Follow-up after 3 months with a CT scan was registered in 947 cases (95.2%), and 28 (3.0%) strictures were identified. Figure 1 shows the stricture rate partitioned per year from 2013 to 2018. The stricture rates were stable throughout the study period with a mean rate of 1.8% per year, except 2017 when there was a peak in the number of strictures.

Ureteral stricture rates per year throughout the study period. In 2013, only procedures performed between October and December were included. In 2018, only procedures performed before July were included.

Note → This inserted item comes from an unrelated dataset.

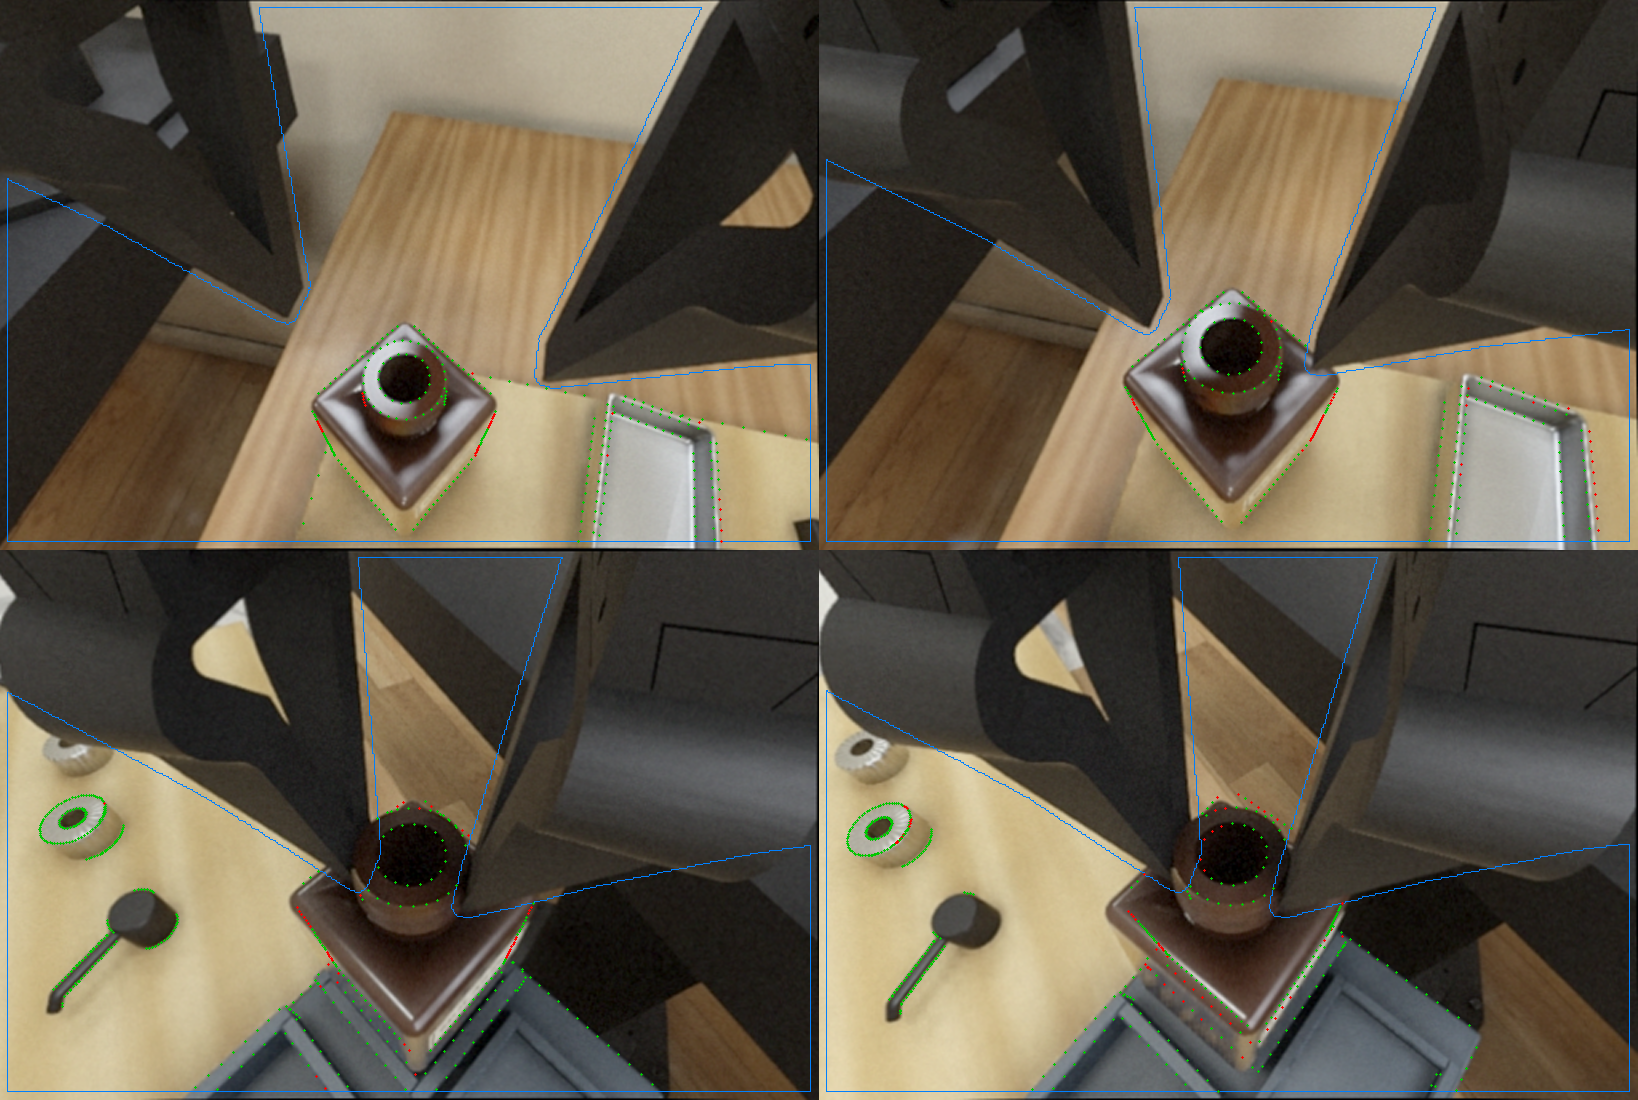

Preoperative, operative, and postoperative characteristics were compared for patients who developed a postendoscopic ureteral stricture and those who did not. There was no significant difference in the number of patients having obstruction before the URS in the stricture group compared to the nonstricture group, 13 (46.4%) and 305 (33.2%) cases, respectively, p = 0.157. Preoperative treatment with a Double-J stent was significantly more frequent in the stricture group with 11 cases (39.3%) compared to the nonstricture group with 122 cases (13.3%), p = 0.001. This may be related to the trend of more patients in the stricture group having previous URS attempts for the same stone (10 cases, 35.7%) compared to the nonstricture group (211 cases, 23.0%), p = 0.170.
Table 2 compares characteristics from the surgical procedures between patients who did not develop ureteral strictures and those who did. Two high volume endourologists performed more than half the number of procedures in addition to assisting residents in most of their URSs. The remaining procedures were performed by another six urologists.
UAS was used almost exclusively when treating renal stones. Only two cases of ureteral stones required UAS. The opposite was found regarding SGW, which was used in 3 cases of renal stones and 16 cases with ureteral stone.
In 21 cases (75.0%) the strictures occurred on the left side. Distal ureter was the predominant location for stricture formation followed by proximal and middle ureter in 12 cases (42.9%), 11 cases (39.3%), and 5 cases (17.8%), respectively. Twenty-two strictures (78.6%) were <2 cm long.
Table 3 presents possible risk factors for development of ureteral strictures determined by multiple logistic regression analysis. Use of UAS, intraoperative ureteral perforation, and operating time above 60 minutes all increased the risk for postendoscopic stricture significantly.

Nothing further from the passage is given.